Avant de commencer la chronique, il faut vous prévenir, aimables lecteurs et délicieuses lectrices, que ce livre, «
Gaspard des montagnes », est une sorte d'ovni de la littérature, difficilement classable dans une catégorie, puisque, d'une certaine façon, il procède un peu de toutes.
Quelques mots sur
Henri Pourrat, parce que, comme on dit dans une entreprise qui est au parfum, « il le vaut bien ».
Henri Pourrat (1887-1959) est un des grands noms de la littérature auvergnate, avec
Alexandre Vialatte, et quelques autres, dont
Jean Anglade. Inlassable collecteur de
contes, légendes, anecdotes concernant l'histoire et le folklore de son pays, il est l'auteur d'une oeuvre immense :
contes (réunis en treize volumes sous le titre « Trésors des
contes ») romans (dont «
Vent de mars » - prix Goncourt 1941), recueils de
contes et légendes, essais sur sa région, et une imposante correspondance (1900 correspondants, 20000 lettres reçues et autant envoyées) …
«
Gaspard des montagnes » dont le titre complet est «
Les Vaillances, Farces et Aventures de Gaspard des montagnes » est paru en quatre épisodes en 1922, 1925, 1930 et 1931.

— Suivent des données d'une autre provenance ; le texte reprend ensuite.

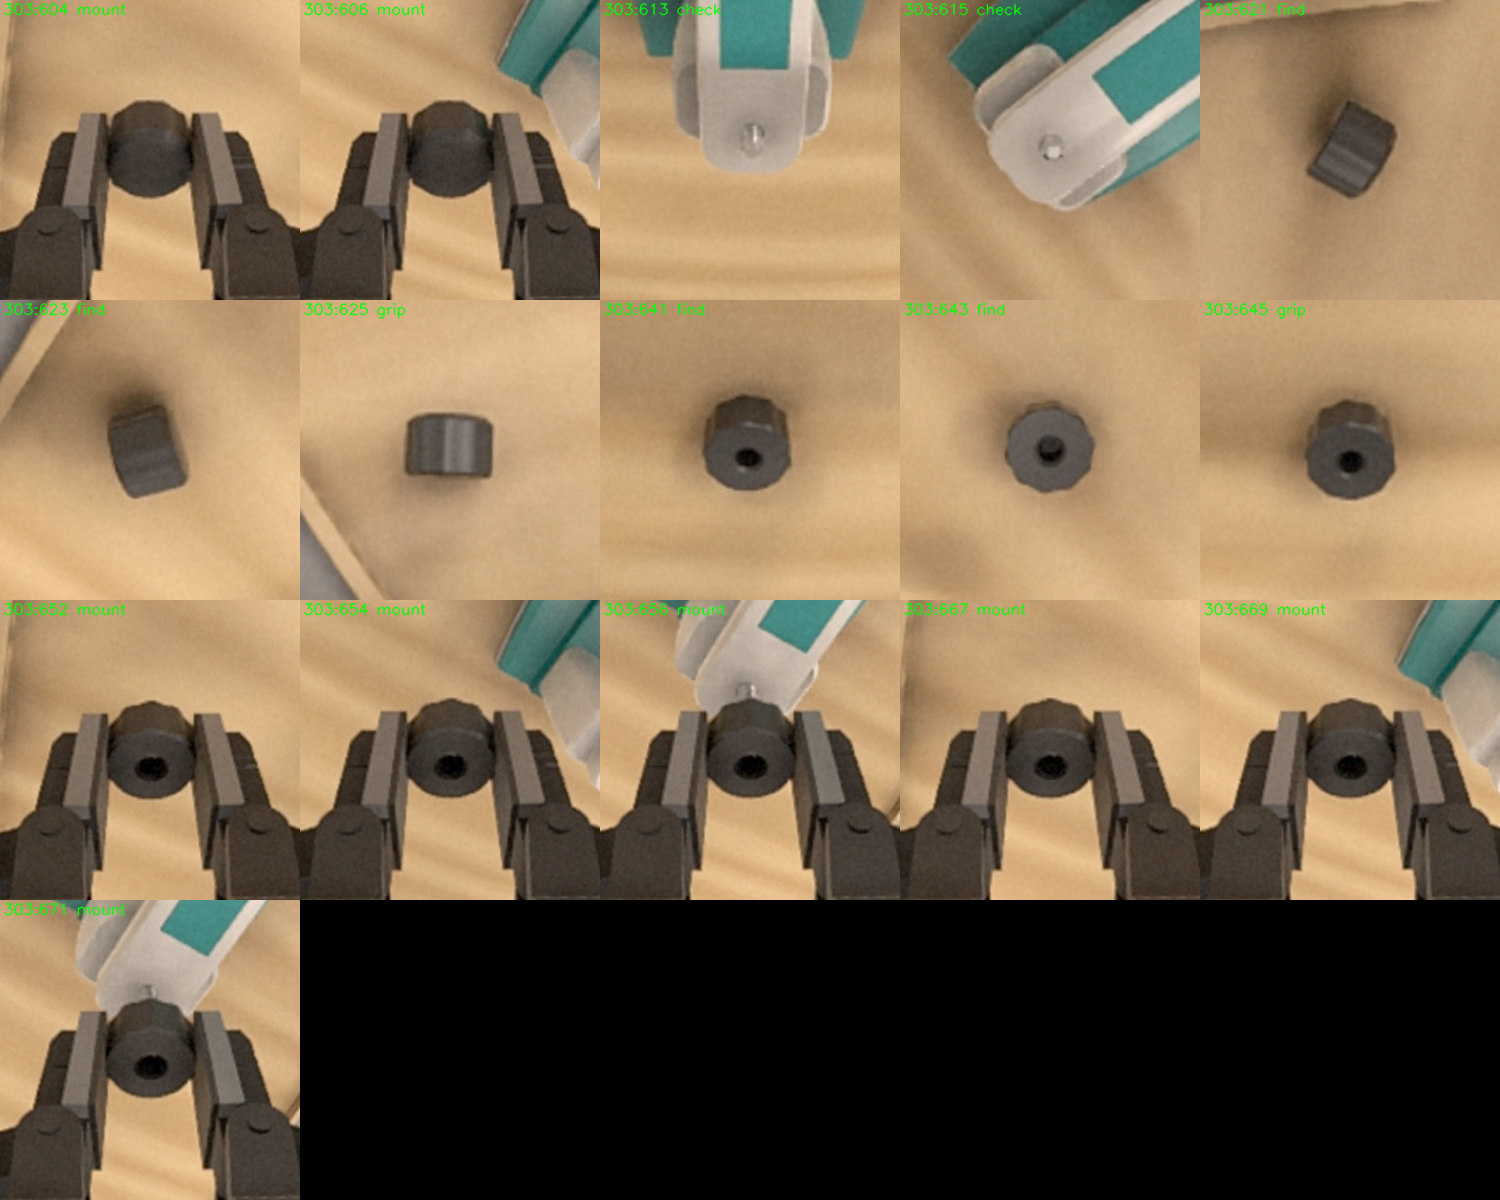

L'appellation générale est « roman » et personne ne niera le caractère hautement romanesque de cette histoire : romanesque, romantique, réaliste, historique, épique, picaresque, comique, tragique, poétique… L'originalité ne tient pas seulement à la multiplicité des genres, mais également à la construction singulière du roman : les quatre épisodes recouvrent chacun sept veillées, elles-mêmes composées de six pauses chacune. L'histoire centrale, celle d'
Anne-Marie et de Gaspard est constamment entrelacée avec la relation de
contes et légendes en rapport plus ou moins direct avec l'action, ce qui tend à prouver le grand art de l'auteur, ce don de mêler sans effort, et même avec un grand bonheur, le réel et l'imaginaire.
Nous sommes au début du XIXème siècle, à l'époque napoléonienne et aux premiers temps de la Restauration (il s'agit donc aussi d'un roman historique) dans
l'Auvergne profonde (région de Doranges, pas très éloignée d'Ambert et Issoire, les cités arvernes victimes des « Copains » de
Jules Romains).
Anne-Marie Grange est un soir agressée par un inconnu à qui, en se défendant, elle sectionne deux doigts. le roman tout entier tournera autour de la vengeance de cet inconnu, et de la résistance acharnée de
Anne-Marie et de son cousin, le valeureux Gaspard.
Parce qu'il décrit très finement le décor, le folklore, la mentalité des habitants, les coutumes locales et tout le légendaire s'y rapportant, on a très vite catalogué
Henri Pourrat parmi les écrivains régionalistes. C'est vérité tant son amour pour sa terre natale affleure dans cette reconstitution multiple (sensuelle autant qu'intellectuelle) mais ce serait trahir son oeuvre que s'arrêter à cet aspect des choses : nous avons vu que ce roman correspondait à plusieurs genres : il faut ajouter que, par les valeurs qu'il véhicule, il tend à prendre une valeur universelle, dans sa défense du Bien contre le mal, et dans la primauté de l'amour sur la haine.
«
Gaspard des montagnes » se lit comme un roman-feuilleton : ardente et joyeuse chronique paysanne, c'est une belle aventure pétrie de vaillance doublée d'une belle histoire d'amour.